Как только Катя открыла конуру, пес опять бросился на Ивана, залаял, зарычал.

— Тихо! — прикрикнула на него Катя. — Нашел на кого гавкать!

И, взяв Ивана под руку, повела в хату.

Давно, давно не бывал у своего тестя Иван. Прежде, как только поженились с Катей, и по два, и по три раза в году наведывались в Будиловичи. Катя скучала по родителям, по деревне, а отпускать ее куда бы то ни было одну Иван не хотел. Но родился Петрик, потом Андрейка, — с ними, хотя путь не такой уж и дальний, ездить стало неудобно.

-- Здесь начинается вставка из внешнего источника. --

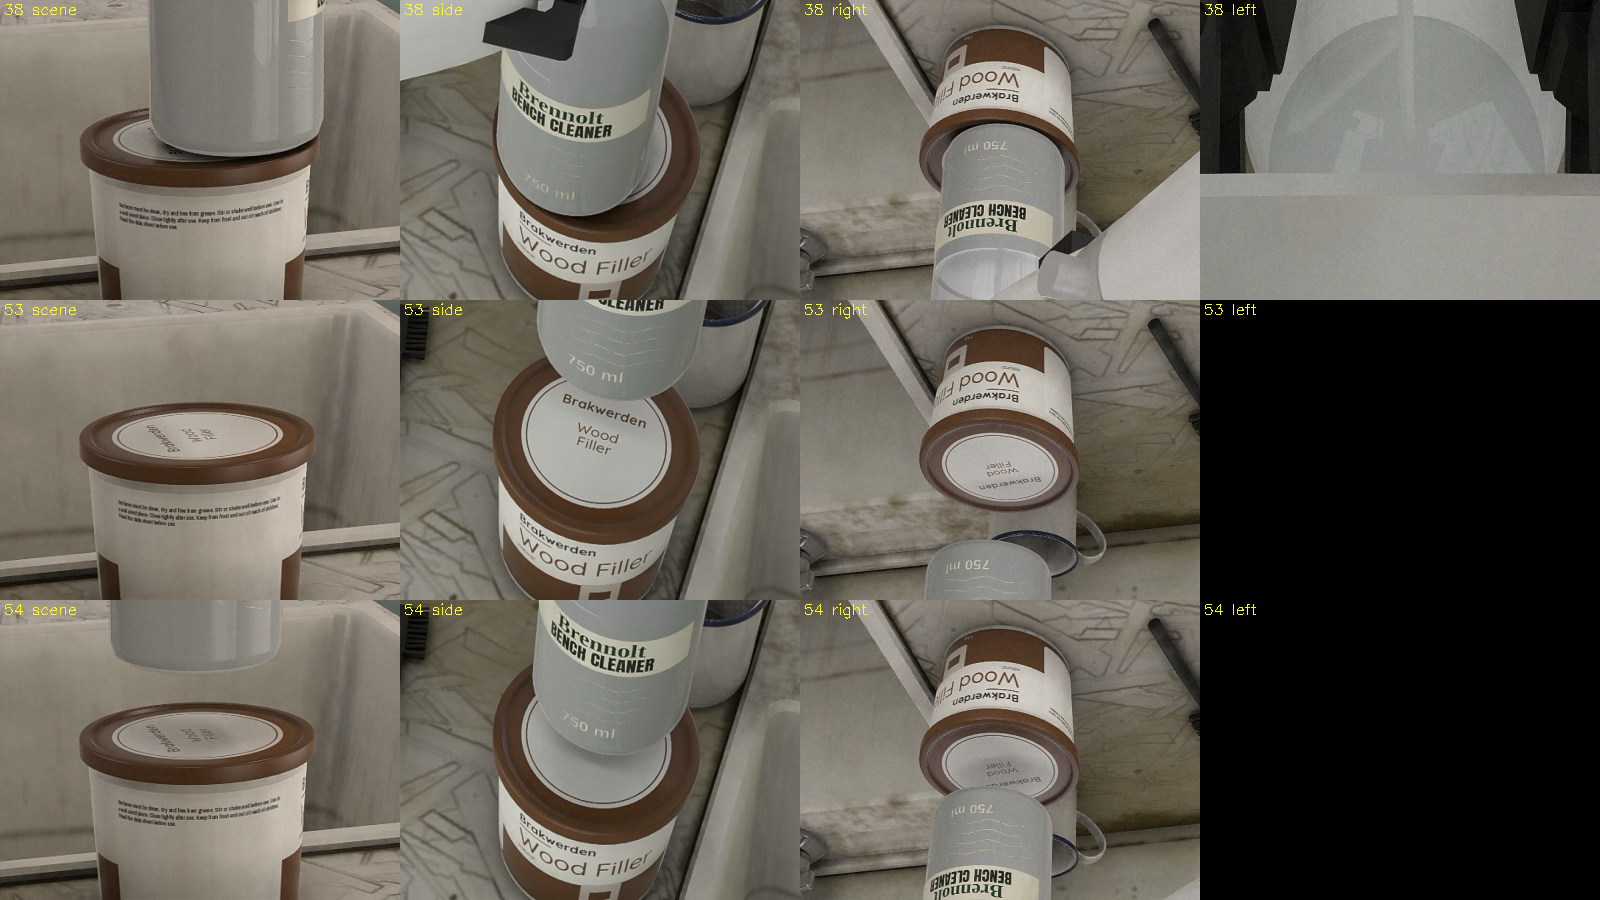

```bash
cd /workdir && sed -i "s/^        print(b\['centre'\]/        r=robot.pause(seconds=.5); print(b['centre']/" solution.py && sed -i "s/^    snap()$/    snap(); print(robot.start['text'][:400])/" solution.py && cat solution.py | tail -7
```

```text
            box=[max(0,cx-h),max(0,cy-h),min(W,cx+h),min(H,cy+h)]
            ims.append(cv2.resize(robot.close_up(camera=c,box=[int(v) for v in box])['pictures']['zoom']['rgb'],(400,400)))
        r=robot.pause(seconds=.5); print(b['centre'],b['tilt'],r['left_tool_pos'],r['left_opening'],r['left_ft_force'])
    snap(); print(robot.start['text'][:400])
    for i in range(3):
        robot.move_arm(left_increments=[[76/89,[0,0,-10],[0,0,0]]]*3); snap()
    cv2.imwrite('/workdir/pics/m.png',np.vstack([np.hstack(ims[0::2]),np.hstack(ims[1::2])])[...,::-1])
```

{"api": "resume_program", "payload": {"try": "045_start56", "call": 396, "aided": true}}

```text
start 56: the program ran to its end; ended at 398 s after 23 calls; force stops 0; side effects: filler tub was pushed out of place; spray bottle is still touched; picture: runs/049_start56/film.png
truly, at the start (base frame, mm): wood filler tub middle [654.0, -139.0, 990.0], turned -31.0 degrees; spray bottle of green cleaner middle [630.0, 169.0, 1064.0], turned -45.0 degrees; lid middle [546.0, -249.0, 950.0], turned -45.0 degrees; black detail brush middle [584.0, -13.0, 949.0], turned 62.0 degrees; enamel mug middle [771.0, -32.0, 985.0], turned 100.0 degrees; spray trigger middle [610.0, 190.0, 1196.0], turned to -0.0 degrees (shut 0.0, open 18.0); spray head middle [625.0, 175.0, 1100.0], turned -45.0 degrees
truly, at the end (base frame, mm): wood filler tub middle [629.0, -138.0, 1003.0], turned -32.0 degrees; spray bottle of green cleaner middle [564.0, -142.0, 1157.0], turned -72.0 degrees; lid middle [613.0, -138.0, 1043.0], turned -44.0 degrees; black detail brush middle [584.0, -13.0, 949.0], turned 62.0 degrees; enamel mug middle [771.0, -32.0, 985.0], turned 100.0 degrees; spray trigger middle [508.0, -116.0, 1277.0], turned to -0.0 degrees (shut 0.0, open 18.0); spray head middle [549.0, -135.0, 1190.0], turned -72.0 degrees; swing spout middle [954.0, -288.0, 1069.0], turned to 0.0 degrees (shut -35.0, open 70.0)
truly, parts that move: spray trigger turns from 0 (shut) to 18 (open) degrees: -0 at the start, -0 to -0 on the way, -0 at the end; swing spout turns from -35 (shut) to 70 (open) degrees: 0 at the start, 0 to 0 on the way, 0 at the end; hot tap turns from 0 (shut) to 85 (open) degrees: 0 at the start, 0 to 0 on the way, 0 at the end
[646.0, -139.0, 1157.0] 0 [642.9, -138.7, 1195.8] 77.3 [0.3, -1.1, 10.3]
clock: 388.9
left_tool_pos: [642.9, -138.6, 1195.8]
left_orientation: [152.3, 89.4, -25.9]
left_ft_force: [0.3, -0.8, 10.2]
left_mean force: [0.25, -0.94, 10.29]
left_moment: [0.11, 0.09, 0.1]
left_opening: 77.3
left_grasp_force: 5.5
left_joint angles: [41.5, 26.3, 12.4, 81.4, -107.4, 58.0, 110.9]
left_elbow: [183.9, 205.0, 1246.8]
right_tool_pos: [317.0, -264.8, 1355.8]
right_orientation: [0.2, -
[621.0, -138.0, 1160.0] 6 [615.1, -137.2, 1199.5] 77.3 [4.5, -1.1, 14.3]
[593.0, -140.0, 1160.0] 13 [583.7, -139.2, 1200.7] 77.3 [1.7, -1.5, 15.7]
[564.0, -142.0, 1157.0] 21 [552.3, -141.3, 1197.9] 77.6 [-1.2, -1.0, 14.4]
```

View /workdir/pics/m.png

Да и Катя постепенно отвыкала от Будиловичей. Правда, теперь, если случалась нужда, Катины родные сами приезжали в Великий Лес. Отец и мать у Кати добрые, скромные, единственную дочушку свою любили, любили и Ивана, даже первое время называли на «вы». И жили богато: едучи в гости, непременно целый воз всяких подарков везли — и сала, и мяса, и грибов сушеных и соленых, и яблок, и груш. Когда Иван сопротивлялся, говорил, что ничего не нужно, успокаивали его: «Зима длинная, все съестся. Что себе, что курам, что свиньям». И жили Катины родные дружно, мать как-то даже хвастала, что ни разу с мужем не поссорились. «За тридцать лет жизни грубого слова не сказал».